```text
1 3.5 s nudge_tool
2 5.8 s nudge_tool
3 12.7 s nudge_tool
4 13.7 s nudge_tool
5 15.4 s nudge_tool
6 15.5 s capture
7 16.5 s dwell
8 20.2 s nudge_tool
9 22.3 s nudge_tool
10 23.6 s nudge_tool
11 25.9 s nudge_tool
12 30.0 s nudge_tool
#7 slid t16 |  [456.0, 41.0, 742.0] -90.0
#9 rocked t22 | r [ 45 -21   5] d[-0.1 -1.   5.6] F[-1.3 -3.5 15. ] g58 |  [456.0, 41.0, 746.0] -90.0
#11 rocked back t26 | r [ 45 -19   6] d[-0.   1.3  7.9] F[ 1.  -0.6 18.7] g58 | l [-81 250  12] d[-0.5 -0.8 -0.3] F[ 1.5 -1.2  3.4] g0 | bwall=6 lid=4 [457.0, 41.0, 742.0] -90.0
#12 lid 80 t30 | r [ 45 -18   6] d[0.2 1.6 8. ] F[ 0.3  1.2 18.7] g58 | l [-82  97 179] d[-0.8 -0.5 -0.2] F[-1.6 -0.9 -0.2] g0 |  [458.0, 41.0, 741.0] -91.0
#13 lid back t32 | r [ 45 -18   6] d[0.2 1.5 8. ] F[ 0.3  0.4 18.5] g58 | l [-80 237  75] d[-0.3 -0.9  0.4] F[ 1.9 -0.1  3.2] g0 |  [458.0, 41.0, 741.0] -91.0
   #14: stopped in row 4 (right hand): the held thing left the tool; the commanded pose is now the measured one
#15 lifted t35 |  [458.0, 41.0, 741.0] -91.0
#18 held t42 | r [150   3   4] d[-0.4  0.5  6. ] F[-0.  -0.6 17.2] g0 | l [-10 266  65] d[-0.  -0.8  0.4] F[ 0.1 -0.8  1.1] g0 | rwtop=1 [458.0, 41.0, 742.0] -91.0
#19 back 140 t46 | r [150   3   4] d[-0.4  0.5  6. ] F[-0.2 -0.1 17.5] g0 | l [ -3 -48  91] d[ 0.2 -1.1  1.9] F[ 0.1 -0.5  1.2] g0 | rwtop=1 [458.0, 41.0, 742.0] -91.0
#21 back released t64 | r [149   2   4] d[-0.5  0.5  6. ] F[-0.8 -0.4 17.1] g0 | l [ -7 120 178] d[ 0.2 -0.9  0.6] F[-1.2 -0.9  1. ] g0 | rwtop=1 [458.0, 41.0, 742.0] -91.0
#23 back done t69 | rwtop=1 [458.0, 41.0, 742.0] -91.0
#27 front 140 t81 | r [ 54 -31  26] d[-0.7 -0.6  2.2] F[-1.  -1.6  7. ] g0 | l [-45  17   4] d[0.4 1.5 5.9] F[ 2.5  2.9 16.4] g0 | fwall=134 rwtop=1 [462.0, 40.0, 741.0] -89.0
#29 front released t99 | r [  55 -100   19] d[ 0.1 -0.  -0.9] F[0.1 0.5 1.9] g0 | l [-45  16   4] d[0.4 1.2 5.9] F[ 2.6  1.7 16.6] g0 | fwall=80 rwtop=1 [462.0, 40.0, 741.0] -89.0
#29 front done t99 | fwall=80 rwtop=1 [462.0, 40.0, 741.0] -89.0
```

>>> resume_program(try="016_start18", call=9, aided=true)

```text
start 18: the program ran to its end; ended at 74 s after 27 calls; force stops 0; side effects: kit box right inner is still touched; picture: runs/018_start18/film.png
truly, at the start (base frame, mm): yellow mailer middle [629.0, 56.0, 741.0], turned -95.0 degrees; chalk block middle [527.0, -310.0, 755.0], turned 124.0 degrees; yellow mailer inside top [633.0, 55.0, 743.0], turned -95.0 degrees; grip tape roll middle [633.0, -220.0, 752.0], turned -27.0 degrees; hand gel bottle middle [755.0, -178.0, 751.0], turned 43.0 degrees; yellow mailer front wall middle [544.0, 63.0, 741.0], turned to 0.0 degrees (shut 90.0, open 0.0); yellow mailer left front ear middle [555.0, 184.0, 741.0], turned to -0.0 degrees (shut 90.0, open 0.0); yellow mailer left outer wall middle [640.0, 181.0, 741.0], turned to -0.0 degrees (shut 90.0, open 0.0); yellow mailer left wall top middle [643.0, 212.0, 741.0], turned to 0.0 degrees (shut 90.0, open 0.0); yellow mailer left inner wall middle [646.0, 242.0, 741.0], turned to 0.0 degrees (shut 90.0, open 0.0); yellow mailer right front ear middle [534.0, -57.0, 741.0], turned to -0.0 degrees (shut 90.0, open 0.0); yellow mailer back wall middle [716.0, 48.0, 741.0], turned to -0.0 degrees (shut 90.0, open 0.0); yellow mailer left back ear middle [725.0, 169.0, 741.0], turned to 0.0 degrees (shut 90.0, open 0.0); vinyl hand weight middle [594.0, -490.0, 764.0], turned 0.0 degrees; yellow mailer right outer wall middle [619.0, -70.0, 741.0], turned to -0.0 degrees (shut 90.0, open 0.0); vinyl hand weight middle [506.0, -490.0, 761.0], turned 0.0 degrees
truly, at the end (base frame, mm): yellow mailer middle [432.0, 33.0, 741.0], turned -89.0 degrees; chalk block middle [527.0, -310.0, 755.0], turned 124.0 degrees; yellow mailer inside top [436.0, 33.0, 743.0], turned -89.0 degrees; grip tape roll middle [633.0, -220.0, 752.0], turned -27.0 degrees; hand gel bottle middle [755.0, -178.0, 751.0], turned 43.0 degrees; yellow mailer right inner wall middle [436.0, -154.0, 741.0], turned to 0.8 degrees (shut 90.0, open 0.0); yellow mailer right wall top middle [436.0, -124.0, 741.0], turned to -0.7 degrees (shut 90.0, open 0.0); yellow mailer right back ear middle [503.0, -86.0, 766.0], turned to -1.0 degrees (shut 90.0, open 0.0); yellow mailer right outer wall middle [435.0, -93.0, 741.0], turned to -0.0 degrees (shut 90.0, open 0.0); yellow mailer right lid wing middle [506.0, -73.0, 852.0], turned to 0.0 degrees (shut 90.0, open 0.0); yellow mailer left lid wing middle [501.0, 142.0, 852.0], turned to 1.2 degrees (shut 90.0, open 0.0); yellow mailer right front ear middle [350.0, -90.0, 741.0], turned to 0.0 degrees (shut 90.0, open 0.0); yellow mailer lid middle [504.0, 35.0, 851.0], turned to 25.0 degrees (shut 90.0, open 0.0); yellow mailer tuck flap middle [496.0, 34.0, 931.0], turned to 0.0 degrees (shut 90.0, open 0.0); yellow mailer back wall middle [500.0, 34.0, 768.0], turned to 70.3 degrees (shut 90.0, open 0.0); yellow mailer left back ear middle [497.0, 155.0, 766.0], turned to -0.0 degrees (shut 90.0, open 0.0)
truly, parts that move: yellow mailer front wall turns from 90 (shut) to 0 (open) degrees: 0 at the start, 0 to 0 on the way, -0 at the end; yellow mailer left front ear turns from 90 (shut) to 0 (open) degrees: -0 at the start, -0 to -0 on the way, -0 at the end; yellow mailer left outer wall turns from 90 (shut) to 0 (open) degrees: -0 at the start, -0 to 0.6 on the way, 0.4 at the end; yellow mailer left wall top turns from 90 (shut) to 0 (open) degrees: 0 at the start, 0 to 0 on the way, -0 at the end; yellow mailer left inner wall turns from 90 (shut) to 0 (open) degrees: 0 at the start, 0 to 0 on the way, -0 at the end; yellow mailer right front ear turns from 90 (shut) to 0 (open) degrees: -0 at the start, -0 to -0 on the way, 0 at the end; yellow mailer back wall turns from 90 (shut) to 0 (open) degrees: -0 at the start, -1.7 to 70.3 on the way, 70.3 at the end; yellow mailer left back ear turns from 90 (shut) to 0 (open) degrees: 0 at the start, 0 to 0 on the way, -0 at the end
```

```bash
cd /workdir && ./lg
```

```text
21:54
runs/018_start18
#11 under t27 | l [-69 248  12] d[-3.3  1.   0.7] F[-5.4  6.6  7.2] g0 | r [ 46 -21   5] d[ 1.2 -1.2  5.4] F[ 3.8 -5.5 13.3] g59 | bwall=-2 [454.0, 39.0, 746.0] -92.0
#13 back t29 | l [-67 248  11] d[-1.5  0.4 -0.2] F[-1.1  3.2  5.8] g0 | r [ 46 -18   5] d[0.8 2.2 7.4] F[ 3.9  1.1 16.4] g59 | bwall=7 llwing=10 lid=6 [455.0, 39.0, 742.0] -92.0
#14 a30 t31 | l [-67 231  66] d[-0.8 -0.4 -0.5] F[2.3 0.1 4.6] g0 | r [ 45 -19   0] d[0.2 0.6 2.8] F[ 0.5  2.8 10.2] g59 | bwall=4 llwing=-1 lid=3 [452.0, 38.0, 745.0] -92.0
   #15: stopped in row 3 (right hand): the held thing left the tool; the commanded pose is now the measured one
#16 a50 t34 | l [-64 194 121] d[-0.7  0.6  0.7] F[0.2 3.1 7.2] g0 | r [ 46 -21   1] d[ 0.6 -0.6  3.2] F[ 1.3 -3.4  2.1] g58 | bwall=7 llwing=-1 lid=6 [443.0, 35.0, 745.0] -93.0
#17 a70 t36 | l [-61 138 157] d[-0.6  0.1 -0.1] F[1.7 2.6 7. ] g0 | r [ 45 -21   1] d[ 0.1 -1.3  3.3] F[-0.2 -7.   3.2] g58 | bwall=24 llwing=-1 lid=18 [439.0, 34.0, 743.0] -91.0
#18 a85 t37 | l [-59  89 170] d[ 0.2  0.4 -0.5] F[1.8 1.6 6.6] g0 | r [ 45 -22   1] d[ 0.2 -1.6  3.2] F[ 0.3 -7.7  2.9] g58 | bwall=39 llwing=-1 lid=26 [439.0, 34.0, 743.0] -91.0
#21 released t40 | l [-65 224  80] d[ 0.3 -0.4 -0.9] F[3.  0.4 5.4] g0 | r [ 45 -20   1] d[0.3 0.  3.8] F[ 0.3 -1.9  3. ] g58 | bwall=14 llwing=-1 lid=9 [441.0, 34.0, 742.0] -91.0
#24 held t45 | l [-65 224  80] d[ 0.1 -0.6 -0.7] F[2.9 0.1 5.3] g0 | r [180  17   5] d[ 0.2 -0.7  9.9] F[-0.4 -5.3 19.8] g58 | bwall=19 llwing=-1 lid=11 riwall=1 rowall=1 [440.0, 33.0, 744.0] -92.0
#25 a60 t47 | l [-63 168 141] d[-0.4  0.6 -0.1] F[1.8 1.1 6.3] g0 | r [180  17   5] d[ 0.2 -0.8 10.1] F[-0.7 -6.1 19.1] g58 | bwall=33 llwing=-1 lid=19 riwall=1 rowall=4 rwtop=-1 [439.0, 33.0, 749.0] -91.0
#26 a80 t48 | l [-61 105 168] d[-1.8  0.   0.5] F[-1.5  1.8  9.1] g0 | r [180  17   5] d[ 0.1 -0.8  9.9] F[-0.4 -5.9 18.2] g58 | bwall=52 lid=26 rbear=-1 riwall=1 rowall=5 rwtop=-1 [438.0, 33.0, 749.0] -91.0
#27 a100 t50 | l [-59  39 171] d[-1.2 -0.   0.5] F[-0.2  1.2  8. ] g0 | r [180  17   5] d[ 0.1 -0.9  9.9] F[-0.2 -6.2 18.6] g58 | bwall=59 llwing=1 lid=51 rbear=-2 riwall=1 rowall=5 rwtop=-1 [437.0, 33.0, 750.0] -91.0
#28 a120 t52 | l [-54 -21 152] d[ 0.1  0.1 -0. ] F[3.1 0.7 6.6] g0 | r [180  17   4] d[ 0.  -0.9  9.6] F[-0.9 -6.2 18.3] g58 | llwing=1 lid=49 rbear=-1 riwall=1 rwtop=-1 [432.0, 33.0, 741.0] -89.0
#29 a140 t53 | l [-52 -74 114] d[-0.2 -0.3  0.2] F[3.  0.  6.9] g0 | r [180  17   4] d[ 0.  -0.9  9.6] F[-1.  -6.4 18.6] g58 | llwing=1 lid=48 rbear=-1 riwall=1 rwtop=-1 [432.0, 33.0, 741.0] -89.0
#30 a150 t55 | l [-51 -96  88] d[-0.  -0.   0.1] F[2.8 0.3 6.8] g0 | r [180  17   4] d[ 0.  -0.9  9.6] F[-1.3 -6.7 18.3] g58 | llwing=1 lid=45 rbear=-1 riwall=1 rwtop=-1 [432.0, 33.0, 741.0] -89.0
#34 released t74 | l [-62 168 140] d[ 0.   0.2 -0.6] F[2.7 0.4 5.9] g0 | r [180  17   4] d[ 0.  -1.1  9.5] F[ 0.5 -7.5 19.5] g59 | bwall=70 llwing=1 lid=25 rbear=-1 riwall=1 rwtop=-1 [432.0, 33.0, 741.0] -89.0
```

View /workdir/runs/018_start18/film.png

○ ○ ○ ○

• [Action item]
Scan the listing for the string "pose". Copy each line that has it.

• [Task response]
   #14: stopped in row 4 (right hand): the held thing left the tool; the commanded pose is now the measured one
   #15: stopped in row 3 (right hand): the held thing left the tool; the commanded pose is now the measured one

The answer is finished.